Rather ask: Will Bernie Sanders win the nomination?

That's a much harder question to answer, less because of the fickle electorate and more because of the forces of traditional power arrayed against Sanders. His bottom-up campaign looks all the more impressive when you look at how the very party he is running for is determined not to have him.

By April 2015, over half of the Democratic Senate caucus had already backed [Hillary Clinton's] bid for the nomination — far more early endorsements than any candidate in either party has gained in this century. To date Clinton has won the backing of 38 of 46 Senate Democrats, 148 of 188 House Democrats, and 12 of 18 Democratic governors.

In contrast, Sanders has two House Reps and many many many people whose only influence is the ballot. If he can win against his own party he's certainly passed the ever crooked "electable" test so often used to weed out dissident voices, so why would a Democratic Party that actually wants to hold on to the White House still oppose him?
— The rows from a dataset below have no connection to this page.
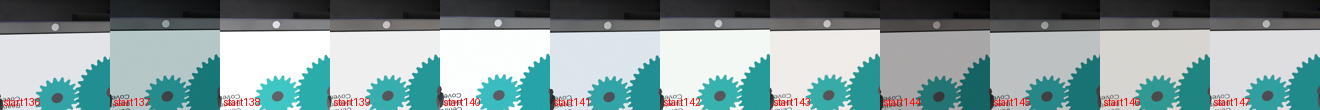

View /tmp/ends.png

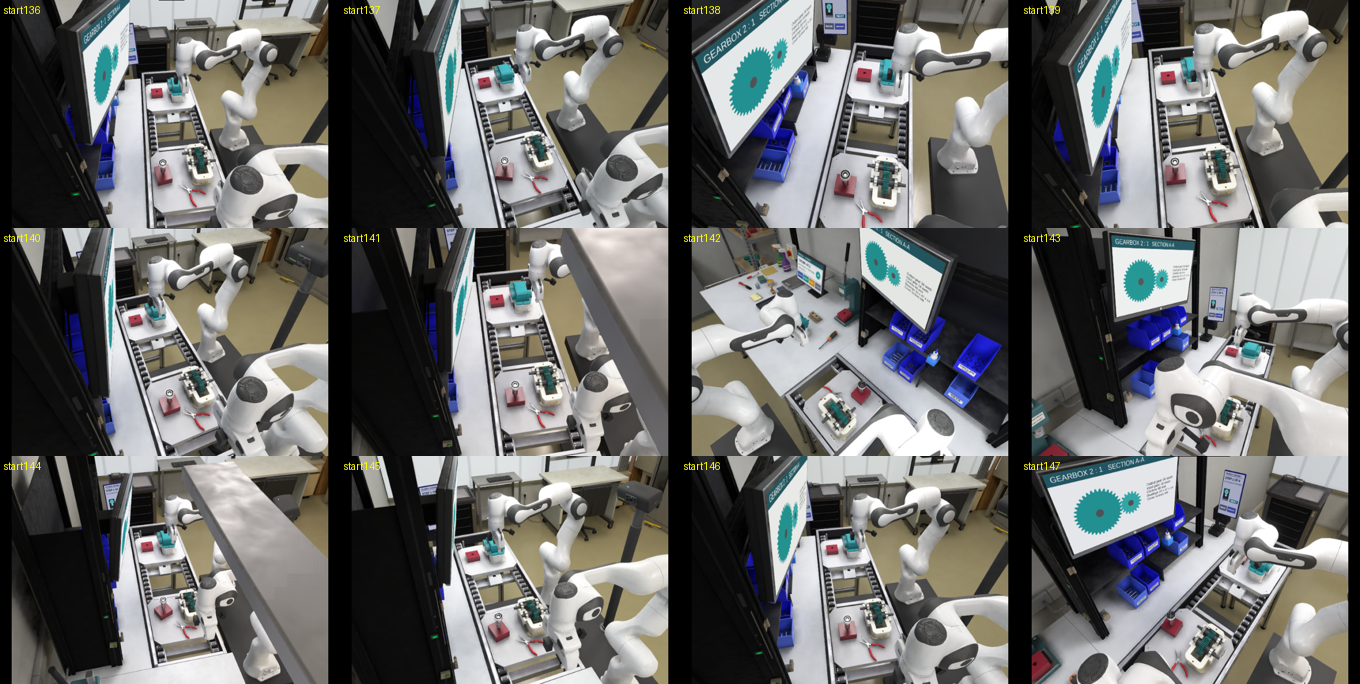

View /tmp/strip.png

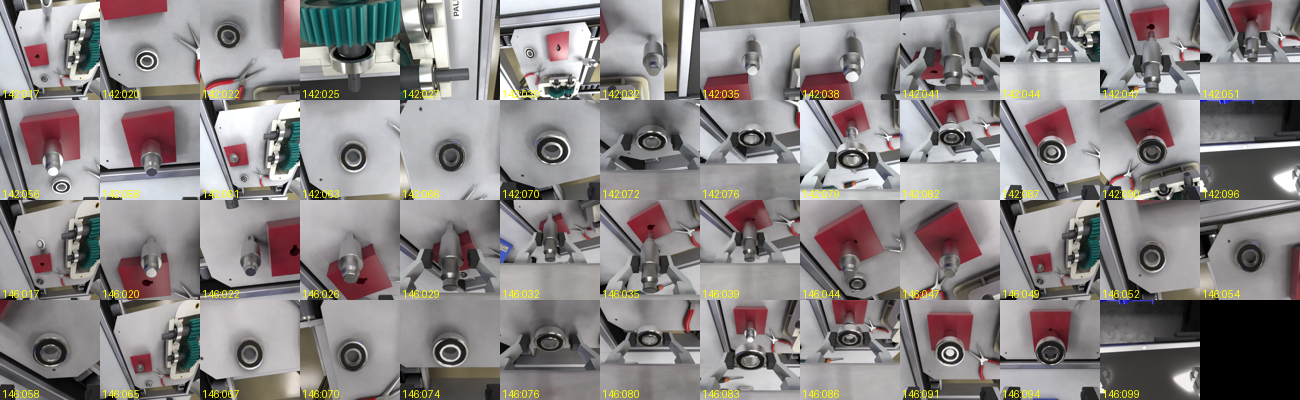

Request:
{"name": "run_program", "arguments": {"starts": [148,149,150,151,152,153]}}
It's not his foreign policy - the biggest point of criticism among his Leftist detractors. Which do indeed exist. While not voting for the Iraq War, Sanders is just as pro-Israel and pro-Empire as every other D on Capitol Hill. This would do nothing to hurt his "electability" either as rank and file Democrats - whatever their protestations in the latter half of the Bush II presidency - are just as eager for war as the Republicans they post snarky memes about on Facebook. War may be bad for children and other living things but plenty of American liberals can find a way to rationalize it as long as one of their own pulls the trigger.

Just look at that Kenyan Islamo-Socialist, Barack Obama. Mister Hope and Change may prefer drone warfare to boots on the ground, but the results are much the same. Drones make good cold, imperialist logic but it's still a far cry from the radical peace based foreign policy advocated by Kucinich in 2008 and the Green Party today.

And as gross as it may sound, being a peacenik really would make Sanders unelectable. The Cruise Missile Liberals want America to kick ass just as much as the muzzie-hating conservatives, they just want it done humanely - as if humane war is even possible! - and their rhetoric isn't as obviously racist. These two factions have never been as opposed as the culture war noise would have you suspect, as they've always been little more than feuding sides of the same white middle class family.

It's not his conventional foreign policy that has the party brass so scared, but rather Sanders's economic priorities. He calls himself a democratic socialist but his proposals are little more than reheated New Deal policies. That's still too far to the left for history's second biggest fans of capitalism, whether out of fear of change or because it would drive away the corporate money that post-Clinton Democrats use to win elections. That they haven't done anything very liberal since the New Deal doesn't stop people from arguing about the importance of their winning elections.

Which gets to the very heart of opposition to Sanders: He challenges the fundamental assumptions of American elections. His economic populism has already crossed the usual Red versus Blue divide, uniting working whites with urban people of color. That's something very new and very frightening to a party that thought it could run on the fear that a Republican would overturn Roe V. Wade indefinitely, much as Karl Rove thought the GOP could run on the false promise of doing just that.

Sanders, like Occupy, has re-oriented the political dialogue to the basic needs of the citizenry - prompting Hillary Clinton and her daughter to disparage any notion of universal healthcare with rhetoric straight out of Mit Romney's campaign. That blue collar Christians, atheist vegan programmers, and black nurses all think it's a good idea doesn't matter because there is no business support for such an unprofitable venture.

And this is what Election 2016 comes down to. A test not just of the Democratic Party but of American democracy in general. If a popularly supported insurgent candidate like Sanders is defeated by money and privilege, what chance do the rest of us little people really have?